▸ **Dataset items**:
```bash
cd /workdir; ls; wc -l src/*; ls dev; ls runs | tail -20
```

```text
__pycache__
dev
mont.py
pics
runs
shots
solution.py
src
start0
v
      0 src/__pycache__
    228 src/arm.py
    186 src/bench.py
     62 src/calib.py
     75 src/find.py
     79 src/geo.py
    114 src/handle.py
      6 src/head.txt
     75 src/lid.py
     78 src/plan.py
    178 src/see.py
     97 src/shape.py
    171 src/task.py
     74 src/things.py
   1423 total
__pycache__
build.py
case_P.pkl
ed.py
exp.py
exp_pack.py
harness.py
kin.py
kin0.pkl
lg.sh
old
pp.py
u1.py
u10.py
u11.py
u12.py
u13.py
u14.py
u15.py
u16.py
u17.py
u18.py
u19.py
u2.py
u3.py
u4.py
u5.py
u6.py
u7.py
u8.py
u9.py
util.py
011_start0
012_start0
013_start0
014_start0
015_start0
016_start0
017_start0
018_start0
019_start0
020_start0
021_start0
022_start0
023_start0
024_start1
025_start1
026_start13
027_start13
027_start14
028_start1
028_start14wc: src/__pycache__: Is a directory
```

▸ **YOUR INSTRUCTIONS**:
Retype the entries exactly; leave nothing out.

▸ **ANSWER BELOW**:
```bash
cd /workdir; ls; wc -l src/*; ls dev; ls runs | tail -20
```

```text
__pycache__
dev
mont.py
pics
runs
shots
solution.py
src
start0
v
      0 src/__pycache__
    228 src/arm.py
    186 src/bench.py
     62 src/calib.py
     75 src/find.py
     79 src/geo.py
    114 src/handle.py
      6 src/head.txt
     75 src/lid.py
     78 src/plan.py
    178 src/see.py
     97 src/shape.py
    171 src/task.py
     74 src/things.py
   1423 total
__pycache__
build.py
case_P.pkl
ed.py
exp.py
exp_pack.py
harness.py
kin.py
kin0.pkl
lg.sh
old
pp.py
u1.py
u10.py
u11.py
u12.py
u13.py
u14.py
u15.py
u16.py
u17.py
u18.py
u19.py
u2.py
u3.py
u4.py
u5.py
u6.py
u7.py
u8.py
u9.py
util.py
011_start0
012_start0
013_start0
014_start0
015_start0
016_start0
017_start0
018_start0
019_start0
020_start0
021_start0
022_start0
023_start0
024_start1
025_start1
026_start13
027_start13
027_start14
028_start1
028_start14wc: src/__pycache__: Is a directory
```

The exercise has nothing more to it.